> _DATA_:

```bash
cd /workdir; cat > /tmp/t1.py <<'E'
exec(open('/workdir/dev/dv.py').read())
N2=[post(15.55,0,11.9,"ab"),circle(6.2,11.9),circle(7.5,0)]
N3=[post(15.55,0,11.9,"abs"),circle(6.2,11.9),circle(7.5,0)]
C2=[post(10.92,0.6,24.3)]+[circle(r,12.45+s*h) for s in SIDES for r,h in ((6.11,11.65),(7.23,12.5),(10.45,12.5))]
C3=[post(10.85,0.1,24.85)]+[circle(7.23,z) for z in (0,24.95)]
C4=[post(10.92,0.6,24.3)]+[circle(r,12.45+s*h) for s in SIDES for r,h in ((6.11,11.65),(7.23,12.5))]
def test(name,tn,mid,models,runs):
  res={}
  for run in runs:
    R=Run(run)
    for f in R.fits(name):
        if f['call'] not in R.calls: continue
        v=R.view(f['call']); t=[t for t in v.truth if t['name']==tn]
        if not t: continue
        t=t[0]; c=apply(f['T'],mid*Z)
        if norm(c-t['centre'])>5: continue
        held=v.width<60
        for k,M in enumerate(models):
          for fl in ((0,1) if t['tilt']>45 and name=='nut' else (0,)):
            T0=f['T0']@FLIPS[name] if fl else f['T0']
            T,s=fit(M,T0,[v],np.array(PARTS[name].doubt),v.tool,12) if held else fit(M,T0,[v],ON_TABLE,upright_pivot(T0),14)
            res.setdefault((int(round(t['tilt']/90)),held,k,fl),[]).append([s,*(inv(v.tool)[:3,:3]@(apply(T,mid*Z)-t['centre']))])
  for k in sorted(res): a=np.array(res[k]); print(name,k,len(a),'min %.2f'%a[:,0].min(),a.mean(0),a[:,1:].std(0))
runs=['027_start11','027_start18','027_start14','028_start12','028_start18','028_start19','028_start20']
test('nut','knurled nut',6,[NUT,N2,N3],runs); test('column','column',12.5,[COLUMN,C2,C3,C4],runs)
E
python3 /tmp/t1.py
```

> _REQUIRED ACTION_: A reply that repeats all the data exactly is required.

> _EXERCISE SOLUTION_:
```bash
cd /workdir; cat > /tmp/t1.py <<'E'
exec(open('/workdir/dev/dv.py').read())
N2=[post(15.55,0,11.9,"ab"),circle(6.2,11.9),circle(7.5,0)]
N3=[post(15.55,0,11.9,"abs"),circle(6.2,11.9),circle(7.5,0)]
C2=[post(10.92,0.6,24.3)]+[circle(r,12.45+s*h) for s in SIDES for r,h in ((6.11,11.65),(7.23,12.5),(10.45,12.5))]
C3=[post(10.85,0.1,24.85)]+[circle(7.23,z) for z in (0,24.95)]
C4=[post(10.92,0.6,24.3)]+[circle(r,12.45+s*h) for s in SIDES for r,h in ((6.11,11.65),(7.23,12.5))]
def test(name,tn,mid,models,runs):
  res={}
  for run in runs:
    R=Run(run)
    for f in R.fits(name):
        if f['call'] not in R.calls: continue
        v=R.view(f['call']); t=[t for t in v.truth if t['name']==tn]
        if not t: continue
        t=t[0]; c=apply(f['T'],mid*Z)
        if norm(c-t['centre'])>5: continue
        held=v.width<60
        for k,M in enumerate(models):
          for fl in ((0,1) if t['tilt']>45 and name=='nut' else (0,)):
            T0=f['T0']@FLIPS[name] if fl else f['T0']
            T,s=fit(M,T0,[v],np.array(PARTS[name].doubt),v.tool,12) if held else fit(M,T0,[v],ON_TABLE,upright_pivot(T0),14)
            res.setdefault((int(round(t['tilt']/90)),held,k,fl),[]).append([s,*(inv(v.tool)[:3,:3]@(apply(T,mid*Z)-t['centre']))])
  for k in sorted(res): a=np.array(res[k]); print(name,k,len(a),'min %.2f'%a[:,0].min(),a.mean(0),a[:,1:].std(0))
runs=['027_start11','027_start18','027_start14','028_start12','028_start18','028_start19','028_start20']
test('nut','knurled nut',6,[NUT,N2,N3],runs); test('column','column',12.5,[COLUMN,C2,C3,C4],runs)
E
python3 /tmp/t1.py
```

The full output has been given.